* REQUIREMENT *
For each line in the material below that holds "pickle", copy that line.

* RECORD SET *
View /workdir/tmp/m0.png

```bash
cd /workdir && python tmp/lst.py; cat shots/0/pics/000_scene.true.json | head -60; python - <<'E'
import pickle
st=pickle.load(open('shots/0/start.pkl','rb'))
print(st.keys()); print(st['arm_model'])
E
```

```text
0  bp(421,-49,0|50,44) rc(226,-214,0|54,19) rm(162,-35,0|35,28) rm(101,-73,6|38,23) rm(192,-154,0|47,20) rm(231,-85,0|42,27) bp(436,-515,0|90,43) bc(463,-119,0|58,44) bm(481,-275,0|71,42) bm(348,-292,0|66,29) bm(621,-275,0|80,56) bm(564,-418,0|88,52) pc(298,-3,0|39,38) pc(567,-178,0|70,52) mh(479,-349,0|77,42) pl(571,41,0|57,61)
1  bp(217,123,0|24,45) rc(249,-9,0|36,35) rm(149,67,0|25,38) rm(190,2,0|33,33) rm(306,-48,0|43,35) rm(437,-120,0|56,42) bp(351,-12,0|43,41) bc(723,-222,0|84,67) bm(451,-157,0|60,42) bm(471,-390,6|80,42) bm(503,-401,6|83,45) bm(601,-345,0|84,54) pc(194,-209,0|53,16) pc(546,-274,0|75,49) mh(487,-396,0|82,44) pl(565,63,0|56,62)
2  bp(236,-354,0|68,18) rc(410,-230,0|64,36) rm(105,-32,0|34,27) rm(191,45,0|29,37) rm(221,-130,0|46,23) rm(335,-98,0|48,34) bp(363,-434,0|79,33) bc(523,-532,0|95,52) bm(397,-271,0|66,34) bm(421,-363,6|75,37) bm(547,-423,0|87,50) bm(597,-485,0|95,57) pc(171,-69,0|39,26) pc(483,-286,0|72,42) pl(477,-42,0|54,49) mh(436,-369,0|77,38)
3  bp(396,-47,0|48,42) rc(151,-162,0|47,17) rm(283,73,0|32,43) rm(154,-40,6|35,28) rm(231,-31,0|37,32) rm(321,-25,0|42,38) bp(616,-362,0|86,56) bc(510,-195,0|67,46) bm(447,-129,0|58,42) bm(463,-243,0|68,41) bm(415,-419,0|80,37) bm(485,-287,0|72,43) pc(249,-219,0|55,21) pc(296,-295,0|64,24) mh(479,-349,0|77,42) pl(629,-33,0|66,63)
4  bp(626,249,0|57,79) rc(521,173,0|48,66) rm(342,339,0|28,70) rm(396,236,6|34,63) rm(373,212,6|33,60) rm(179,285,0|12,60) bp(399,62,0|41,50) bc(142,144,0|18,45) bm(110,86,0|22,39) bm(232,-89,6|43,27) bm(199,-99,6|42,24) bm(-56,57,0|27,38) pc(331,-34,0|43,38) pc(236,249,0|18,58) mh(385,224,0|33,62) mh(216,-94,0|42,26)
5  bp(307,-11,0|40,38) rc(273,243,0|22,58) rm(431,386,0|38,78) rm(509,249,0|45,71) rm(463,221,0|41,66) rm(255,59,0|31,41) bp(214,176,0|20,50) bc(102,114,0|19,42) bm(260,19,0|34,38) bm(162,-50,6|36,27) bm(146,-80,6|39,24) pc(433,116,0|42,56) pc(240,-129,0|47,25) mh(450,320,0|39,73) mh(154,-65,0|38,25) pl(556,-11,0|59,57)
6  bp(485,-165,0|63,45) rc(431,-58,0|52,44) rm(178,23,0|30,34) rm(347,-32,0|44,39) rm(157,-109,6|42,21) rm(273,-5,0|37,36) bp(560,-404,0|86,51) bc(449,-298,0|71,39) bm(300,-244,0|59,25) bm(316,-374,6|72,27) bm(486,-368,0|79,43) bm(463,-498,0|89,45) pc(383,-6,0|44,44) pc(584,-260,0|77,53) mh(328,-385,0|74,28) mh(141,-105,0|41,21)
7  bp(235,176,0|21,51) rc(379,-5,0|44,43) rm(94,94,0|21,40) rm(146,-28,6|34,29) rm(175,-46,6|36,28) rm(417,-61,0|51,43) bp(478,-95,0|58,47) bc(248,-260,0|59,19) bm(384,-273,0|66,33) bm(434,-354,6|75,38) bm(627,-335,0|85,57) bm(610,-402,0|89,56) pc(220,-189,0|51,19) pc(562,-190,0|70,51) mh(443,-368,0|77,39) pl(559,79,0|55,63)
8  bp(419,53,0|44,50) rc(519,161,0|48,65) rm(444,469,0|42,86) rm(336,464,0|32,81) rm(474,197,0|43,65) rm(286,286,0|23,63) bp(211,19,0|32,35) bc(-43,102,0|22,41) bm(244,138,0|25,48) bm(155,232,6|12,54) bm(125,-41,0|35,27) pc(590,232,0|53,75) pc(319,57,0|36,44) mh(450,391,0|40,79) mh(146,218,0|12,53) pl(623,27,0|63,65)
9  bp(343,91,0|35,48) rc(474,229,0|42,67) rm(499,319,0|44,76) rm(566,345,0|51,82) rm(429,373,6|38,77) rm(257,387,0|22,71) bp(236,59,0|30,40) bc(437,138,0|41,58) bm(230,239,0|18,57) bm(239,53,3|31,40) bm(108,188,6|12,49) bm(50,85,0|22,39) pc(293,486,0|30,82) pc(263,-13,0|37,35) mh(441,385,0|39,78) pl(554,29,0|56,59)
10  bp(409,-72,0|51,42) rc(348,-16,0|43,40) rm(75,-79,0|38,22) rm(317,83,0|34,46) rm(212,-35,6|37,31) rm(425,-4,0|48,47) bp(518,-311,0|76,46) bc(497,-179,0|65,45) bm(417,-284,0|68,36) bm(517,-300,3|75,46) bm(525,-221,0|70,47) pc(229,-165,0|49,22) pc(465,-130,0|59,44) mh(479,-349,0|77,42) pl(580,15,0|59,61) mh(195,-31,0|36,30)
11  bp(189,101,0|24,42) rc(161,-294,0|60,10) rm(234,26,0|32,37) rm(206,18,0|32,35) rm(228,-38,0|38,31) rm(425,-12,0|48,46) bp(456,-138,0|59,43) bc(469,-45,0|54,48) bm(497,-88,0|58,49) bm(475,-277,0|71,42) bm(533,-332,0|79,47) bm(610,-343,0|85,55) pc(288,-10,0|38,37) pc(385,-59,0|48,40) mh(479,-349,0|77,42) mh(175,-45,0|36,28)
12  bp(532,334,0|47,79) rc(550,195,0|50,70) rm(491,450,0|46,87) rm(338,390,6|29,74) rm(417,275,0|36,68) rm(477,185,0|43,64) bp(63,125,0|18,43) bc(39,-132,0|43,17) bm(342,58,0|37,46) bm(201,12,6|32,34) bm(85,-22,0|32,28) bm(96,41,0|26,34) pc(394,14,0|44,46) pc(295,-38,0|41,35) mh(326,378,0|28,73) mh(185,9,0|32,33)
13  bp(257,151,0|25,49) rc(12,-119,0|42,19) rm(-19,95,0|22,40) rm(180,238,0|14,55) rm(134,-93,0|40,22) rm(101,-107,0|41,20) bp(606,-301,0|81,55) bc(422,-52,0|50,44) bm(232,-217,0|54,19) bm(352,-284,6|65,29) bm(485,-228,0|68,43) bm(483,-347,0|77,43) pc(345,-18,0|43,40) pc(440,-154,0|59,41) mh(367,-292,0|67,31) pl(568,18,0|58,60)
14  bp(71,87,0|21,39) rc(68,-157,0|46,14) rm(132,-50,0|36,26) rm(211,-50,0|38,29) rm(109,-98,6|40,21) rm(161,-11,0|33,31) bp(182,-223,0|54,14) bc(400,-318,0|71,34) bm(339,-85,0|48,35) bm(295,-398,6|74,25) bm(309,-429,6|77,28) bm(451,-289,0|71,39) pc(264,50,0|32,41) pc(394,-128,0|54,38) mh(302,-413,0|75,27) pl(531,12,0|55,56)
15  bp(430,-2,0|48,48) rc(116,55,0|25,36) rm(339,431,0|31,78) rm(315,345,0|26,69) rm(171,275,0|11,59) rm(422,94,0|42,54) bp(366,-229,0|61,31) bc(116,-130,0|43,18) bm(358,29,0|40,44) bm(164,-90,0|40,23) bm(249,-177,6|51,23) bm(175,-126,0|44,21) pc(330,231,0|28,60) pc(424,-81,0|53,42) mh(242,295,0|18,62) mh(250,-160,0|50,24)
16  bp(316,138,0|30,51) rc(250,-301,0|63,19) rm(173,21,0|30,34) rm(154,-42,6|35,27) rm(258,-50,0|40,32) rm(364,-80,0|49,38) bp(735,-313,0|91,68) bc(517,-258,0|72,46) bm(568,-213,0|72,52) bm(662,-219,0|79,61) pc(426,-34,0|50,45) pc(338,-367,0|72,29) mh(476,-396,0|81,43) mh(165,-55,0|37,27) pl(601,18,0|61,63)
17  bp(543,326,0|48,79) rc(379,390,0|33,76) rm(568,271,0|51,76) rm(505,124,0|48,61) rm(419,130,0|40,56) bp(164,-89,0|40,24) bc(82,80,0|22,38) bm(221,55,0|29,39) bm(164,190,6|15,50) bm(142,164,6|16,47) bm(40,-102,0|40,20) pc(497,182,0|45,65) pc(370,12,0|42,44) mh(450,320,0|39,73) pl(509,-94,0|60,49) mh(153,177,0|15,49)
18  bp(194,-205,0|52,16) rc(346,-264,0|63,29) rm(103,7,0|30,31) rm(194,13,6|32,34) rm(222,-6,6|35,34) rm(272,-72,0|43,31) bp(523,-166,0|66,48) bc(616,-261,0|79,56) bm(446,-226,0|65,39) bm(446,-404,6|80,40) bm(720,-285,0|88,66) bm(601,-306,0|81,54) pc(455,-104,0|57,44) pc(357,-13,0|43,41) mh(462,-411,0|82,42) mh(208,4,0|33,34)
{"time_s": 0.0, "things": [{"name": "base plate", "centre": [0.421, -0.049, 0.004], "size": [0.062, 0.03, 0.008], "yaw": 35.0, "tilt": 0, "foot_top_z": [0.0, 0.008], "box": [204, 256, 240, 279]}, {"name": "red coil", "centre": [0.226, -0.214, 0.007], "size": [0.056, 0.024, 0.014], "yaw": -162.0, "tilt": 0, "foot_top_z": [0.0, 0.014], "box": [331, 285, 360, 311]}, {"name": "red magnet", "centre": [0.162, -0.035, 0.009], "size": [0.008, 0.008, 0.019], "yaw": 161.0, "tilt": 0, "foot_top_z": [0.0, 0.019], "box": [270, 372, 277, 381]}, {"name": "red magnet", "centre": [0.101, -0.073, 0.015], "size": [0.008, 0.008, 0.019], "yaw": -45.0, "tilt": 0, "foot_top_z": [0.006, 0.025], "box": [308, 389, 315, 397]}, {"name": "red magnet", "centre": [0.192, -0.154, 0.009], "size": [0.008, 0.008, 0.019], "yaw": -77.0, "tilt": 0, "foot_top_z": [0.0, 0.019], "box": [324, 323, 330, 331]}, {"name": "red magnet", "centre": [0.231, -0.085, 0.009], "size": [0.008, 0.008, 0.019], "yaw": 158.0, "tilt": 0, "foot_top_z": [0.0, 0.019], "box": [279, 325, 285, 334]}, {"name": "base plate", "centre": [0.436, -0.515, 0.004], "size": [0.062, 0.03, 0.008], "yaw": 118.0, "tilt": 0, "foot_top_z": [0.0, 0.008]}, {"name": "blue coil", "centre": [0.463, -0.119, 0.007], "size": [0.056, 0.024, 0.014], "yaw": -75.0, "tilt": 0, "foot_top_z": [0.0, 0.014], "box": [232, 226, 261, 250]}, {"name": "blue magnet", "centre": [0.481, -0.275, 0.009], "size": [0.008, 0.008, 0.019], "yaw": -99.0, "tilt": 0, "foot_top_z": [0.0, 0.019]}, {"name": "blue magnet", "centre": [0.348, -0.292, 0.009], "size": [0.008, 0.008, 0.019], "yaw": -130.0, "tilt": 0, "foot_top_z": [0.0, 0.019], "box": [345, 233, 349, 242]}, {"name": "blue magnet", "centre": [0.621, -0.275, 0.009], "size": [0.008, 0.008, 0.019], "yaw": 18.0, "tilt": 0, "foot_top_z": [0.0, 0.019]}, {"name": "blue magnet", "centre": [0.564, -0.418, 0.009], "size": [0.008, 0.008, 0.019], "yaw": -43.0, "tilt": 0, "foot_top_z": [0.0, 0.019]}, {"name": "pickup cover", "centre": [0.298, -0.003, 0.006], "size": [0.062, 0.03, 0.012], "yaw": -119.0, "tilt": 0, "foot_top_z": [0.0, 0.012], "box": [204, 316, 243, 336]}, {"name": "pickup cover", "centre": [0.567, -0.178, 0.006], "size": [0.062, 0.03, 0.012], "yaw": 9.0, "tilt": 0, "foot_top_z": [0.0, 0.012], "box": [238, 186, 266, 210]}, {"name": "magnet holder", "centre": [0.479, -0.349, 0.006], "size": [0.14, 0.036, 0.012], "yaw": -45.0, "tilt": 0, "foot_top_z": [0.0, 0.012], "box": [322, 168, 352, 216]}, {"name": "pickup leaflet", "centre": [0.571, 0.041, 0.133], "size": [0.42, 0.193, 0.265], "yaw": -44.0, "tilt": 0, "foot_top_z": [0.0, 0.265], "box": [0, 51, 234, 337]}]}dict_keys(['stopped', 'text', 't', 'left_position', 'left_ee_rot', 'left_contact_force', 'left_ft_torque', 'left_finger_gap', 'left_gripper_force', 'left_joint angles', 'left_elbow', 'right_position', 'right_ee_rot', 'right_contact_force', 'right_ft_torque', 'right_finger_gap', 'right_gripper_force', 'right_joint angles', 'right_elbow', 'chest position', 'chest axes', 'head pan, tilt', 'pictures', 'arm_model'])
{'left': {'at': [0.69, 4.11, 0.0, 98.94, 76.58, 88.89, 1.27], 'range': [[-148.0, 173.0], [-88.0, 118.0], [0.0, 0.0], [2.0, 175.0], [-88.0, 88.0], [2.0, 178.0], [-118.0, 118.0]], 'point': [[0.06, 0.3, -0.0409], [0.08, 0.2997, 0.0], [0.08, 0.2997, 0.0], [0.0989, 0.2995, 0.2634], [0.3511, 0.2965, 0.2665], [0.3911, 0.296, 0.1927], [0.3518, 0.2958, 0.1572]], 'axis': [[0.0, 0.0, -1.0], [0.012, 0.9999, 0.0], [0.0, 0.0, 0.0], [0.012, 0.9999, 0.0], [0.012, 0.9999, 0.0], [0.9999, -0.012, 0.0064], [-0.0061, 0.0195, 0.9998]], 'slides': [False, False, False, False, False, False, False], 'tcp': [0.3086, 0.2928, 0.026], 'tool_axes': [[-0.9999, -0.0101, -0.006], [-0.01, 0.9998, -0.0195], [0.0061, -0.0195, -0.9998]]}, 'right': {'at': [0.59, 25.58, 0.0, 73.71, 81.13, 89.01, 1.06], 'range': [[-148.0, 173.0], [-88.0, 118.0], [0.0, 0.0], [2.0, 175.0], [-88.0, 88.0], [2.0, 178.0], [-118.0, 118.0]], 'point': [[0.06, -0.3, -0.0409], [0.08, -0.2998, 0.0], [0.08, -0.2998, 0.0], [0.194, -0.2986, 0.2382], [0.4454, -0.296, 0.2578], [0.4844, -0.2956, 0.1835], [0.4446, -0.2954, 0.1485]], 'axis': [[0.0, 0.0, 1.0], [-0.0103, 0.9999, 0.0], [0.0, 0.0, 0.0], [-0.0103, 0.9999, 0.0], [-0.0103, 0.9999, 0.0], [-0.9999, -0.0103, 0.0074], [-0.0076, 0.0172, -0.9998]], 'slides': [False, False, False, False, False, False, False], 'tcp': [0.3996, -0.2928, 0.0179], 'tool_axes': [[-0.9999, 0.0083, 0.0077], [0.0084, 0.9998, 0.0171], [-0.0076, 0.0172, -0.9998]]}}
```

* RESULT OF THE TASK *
import pickle
st=pickle.load(open('shots/0/start.pkl','rb'))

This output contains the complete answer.